Kids who climb on rocks

Tough kids, sissy kids

Even kids with chicken pox

7 thoughts on “We were once politically incorrect

  1. Far too many people actually don’t understand that those racist portrayals are wacky and harmless exaggerations. Yes, many sophisticated people get that, but they are not in the majority.

    Dave Chappelle talks about how shocked he was when he was doing his comic exaggerations of life in black America and finally realized that many white people actually pictured those lives as he exaggerated them, that they were laughing at the dumb n_____s, and that he was fueling racism.

    Similarly, I stopped doing Polish jokes when I realized there were so many people who actually believed that Poles were inherently stupid and dirty, and that the jokes were not just contrivances, but real put-downs.

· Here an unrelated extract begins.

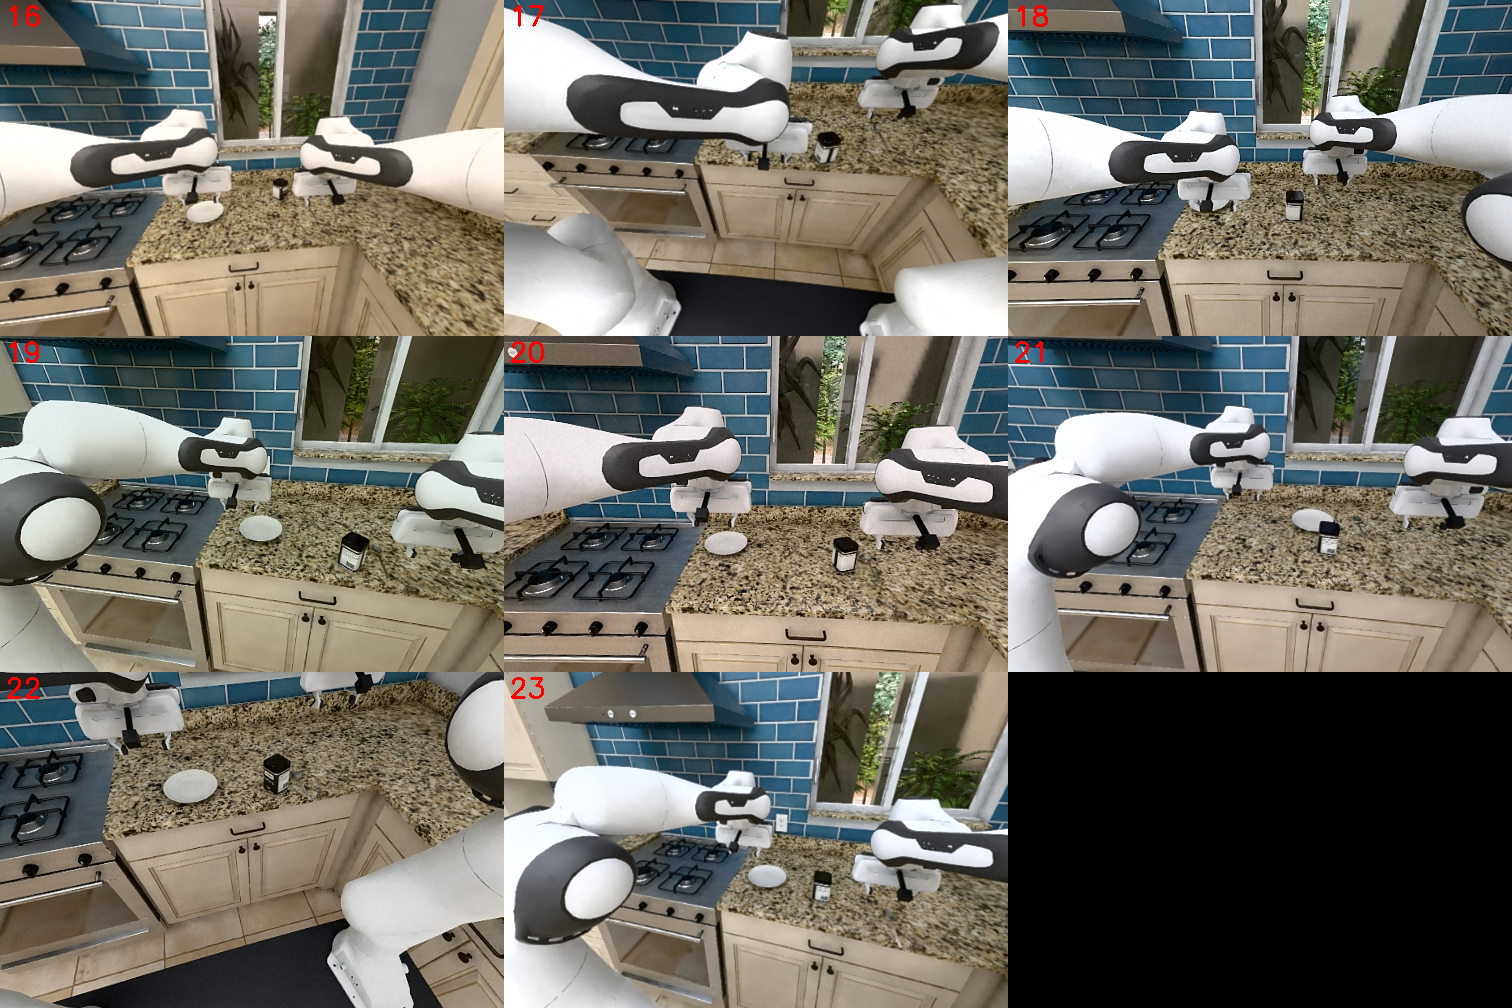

    For all the progress we have made since our remotest ancestors first crawled from the sea, the fact remains that many, many people are unintelligent. I always have to remind myself that half of all people have IQs below 100. As Mencken once wrote, “No one in this world … has ever lost money by underestimating the intelligence of the great masses of the plain people.”

  2. Well, maybe no one showed they were offended, but I don’t think anyone actually laughed. I didn’t laugh at the Armour hot dog ad. Just calling someone a name doesn’t count as a joke unless you’re Tom Green or maybe Pauly Shore.
    What any of this has to do with being “strong” isn’t real clear either. Still, progress: someone invented the Mute button. We can talk to each other instead of listening to ads.

  3. That’s a nostalgic inaccurate statement. Maybe what you really meant to say is, people were offended, but scared they may get the shit beat out of them for defending themselves.

    This commercial was airing during the Vietnam War era, when guardsmen were putting bullets into unarmed student at Kent State. Not exactly a ‘live and let live’ society. Go watch the Ken Burns documentary on Vietnam, it covers this era very well.

    I see it as the ‘good ole days’ of strong-armed authoritarianism entitlement, where you could send off the poor minorities to fight wars and drop a slur on them if they made it back, smack a girl on the ass and tell her to make dinner, and proudly wave the flag and attack anyone who questioned authority as anti-American.

    The words you’re probably looking for is people back then tolerated garbage and played it off, intimidated by the real world consequences of fighting back.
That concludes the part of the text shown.